Fazendo uma análise do cenário atual vemos que a maioria, se não todos, governos e regimes precisam enfrentar um teste de estresse com o Covid-19. É o caso de regimes que já estão em dificuldade, como o Irã, que está particularmente exposto a uma crise que supera as atuais. Teerã pediu pela primeira vez ao FMI ajuda. Para Putin, a crise o ajudará a passar por suas reformas constitucionais, garantindo a extensão de seu poder, ou complicará a estranha batalha pelos preços do petróleo que ele travou contra a Arábia Saudita e, indiretamente, os Estados Unidos?


Mas o mesmo se aplica aos líderes democráticos cuja credibilidade aos olhos da opinião pública está diretamente em jogo. Donald Trump não verá suas chances de reeleição diminuídas?

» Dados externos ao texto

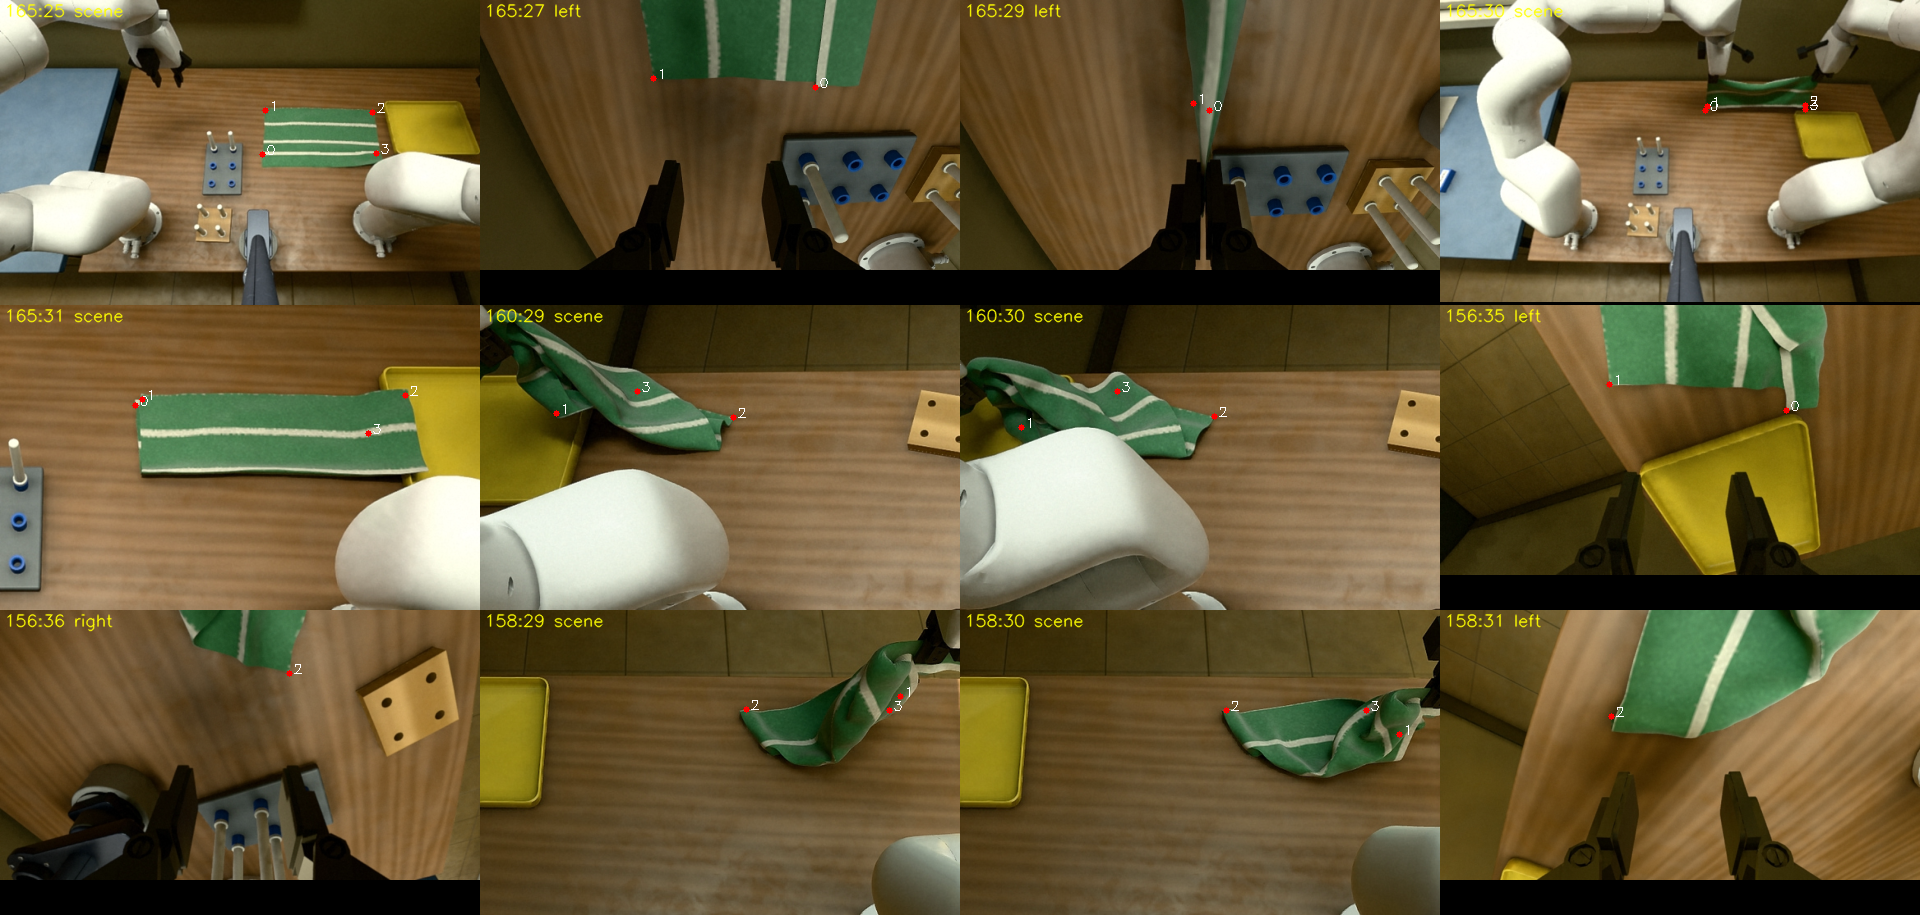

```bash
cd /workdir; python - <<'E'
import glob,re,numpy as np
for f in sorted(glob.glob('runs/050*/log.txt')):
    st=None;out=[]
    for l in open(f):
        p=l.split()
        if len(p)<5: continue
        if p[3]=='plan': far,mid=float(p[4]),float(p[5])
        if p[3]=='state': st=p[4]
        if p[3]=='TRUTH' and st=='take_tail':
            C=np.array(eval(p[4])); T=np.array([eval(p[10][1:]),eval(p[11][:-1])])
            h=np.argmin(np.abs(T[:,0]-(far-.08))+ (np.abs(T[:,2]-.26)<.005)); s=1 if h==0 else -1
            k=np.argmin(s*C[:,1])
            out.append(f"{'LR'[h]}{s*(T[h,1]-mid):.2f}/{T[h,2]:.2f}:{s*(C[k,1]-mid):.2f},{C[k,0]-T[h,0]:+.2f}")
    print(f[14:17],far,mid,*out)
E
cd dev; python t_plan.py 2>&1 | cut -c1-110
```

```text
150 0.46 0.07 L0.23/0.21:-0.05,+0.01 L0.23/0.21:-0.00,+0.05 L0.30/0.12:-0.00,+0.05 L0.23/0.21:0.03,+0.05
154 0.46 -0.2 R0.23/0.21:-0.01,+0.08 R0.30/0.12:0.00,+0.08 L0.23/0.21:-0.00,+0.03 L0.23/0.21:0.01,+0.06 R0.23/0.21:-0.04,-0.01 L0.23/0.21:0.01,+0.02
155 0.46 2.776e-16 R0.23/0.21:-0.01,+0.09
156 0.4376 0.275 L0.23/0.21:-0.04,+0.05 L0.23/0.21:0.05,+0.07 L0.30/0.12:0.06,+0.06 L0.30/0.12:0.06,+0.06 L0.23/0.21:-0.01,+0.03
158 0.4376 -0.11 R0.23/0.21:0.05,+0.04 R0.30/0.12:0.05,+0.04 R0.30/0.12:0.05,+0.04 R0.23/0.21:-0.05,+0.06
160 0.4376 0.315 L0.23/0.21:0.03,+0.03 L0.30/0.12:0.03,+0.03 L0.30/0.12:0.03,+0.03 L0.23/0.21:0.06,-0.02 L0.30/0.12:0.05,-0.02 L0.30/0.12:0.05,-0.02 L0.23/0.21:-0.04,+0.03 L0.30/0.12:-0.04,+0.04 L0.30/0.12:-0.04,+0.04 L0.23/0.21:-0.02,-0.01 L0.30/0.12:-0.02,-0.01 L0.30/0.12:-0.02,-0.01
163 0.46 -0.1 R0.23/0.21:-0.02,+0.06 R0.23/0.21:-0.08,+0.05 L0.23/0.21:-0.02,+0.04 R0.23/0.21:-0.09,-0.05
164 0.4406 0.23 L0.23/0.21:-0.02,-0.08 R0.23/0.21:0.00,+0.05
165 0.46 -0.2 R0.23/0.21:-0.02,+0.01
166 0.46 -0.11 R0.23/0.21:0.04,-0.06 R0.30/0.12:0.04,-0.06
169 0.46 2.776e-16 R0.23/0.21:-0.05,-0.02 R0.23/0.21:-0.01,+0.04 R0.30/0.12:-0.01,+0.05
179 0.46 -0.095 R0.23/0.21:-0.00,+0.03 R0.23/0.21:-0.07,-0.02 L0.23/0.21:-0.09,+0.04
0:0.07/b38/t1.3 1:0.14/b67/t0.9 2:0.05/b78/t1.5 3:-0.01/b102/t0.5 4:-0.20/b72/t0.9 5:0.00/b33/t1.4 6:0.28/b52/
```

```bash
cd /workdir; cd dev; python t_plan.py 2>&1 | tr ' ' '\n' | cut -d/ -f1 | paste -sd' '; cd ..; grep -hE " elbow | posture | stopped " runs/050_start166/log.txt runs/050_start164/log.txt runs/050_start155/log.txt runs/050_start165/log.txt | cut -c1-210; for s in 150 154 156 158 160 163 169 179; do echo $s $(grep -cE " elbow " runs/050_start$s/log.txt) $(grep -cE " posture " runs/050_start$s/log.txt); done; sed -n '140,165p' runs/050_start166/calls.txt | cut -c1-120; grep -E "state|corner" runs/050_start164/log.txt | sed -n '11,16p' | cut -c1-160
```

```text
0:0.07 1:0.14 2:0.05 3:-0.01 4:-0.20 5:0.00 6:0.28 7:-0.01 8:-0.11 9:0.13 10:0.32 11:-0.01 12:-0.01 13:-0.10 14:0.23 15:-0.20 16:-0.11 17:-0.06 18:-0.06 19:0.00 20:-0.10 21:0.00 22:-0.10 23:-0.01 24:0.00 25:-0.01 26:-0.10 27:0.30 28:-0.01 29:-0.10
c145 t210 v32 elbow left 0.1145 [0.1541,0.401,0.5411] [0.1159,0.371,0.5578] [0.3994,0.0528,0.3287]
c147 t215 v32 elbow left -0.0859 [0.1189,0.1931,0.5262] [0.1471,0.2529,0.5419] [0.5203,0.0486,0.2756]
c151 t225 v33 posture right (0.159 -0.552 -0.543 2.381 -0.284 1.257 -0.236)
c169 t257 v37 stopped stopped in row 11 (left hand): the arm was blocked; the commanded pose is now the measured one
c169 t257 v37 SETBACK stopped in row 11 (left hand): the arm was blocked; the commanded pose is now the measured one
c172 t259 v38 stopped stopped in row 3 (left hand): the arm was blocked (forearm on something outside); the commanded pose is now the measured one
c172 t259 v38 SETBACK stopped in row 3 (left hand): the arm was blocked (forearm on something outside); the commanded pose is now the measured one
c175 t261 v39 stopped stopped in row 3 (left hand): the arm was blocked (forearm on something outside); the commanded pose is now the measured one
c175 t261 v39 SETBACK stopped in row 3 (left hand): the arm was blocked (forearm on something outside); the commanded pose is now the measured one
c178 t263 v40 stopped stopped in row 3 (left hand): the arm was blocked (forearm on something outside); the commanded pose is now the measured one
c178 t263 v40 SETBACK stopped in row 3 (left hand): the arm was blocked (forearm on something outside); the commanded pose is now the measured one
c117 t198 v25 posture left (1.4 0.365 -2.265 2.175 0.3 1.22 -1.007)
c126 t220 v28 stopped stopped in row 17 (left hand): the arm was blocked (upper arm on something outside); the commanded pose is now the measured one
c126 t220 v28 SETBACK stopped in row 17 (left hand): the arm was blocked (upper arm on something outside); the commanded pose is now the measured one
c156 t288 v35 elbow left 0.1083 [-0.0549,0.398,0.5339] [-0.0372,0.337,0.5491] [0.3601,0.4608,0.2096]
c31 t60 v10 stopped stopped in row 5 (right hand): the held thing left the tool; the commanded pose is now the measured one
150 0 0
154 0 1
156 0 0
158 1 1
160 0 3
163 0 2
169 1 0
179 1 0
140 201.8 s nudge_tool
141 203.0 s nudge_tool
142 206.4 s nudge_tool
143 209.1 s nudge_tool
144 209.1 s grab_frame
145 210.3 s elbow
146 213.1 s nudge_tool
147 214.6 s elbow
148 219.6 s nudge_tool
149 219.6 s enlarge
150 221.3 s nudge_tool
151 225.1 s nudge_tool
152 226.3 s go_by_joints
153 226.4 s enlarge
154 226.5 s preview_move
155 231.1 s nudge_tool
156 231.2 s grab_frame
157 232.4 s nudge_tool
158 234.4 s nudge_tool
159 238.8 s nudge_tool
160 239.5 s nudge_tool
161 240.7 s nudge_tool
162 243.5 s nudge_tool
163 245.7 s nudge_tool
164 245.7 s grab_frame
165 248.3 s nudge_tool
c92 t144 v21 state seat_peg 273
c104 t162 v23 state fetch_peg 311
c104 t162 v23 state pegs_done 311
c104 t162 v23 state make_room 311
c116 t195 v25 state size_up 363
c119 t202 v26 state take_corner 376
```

Bolsonaro, aqui no Brasil, cai no ridículo diante do Covid-19, enquanto Modi, na Índia, está se deparando com as contradições que seu nacionalismo hindu criou. Salvini na Itália está lutando para se equilibrar, explorando a onda anti-Bruxelas da opinião italiana, mas é limitado em sua capacidade de criticar o governo de Conte por causa de sua popularidade. Boris Johnson? Que momento trágico para a Inglarra e seu Brexit.

Quais seria cenários possíveis? Apresento alguns:


· Retorno ao passado : superamos a crise, a um custo muito maior do que durante a SARS (2003), mas sem deixar muito mais marcas a longo prazo. Isso geraria uma certa inércia por parte da comunidade internacional, que voltaria às suas brigas habituais, com mudanças pequenas em certas políticas no campo da saúde global. Dado o que já sabemos sobre a intensidade da crise, esse não é o cenário mais provável.


· A ascensão do Globalismo e do autoritarismo: nesta hipótese, a atual pandemia marca a consagração de uma nova dinâmica de poder que vimos sendo desencadeada desde 2015 com o enfraquecimentos ainda maior das instituições internacionais e um aumento conservadorismo nacionalista, restrições de circulação de pessoas e protecionismo econômico marcado por políticas bilaterais.


· Uma explosão da Globalização 4.0: O mundo acorda para uma perspectiva em que a tarefa dos grandes governantes é reinvestir em instituições internacionais e reconectar-se à posição natural de um mundo global realmente multipolar e livre. Uma nova vanguarda despertará para uma revitalização da governança global. Veremos um fortalecimento de órgãos como o G20, a fim de lidar com as consequências econômicas e outras da pandemia.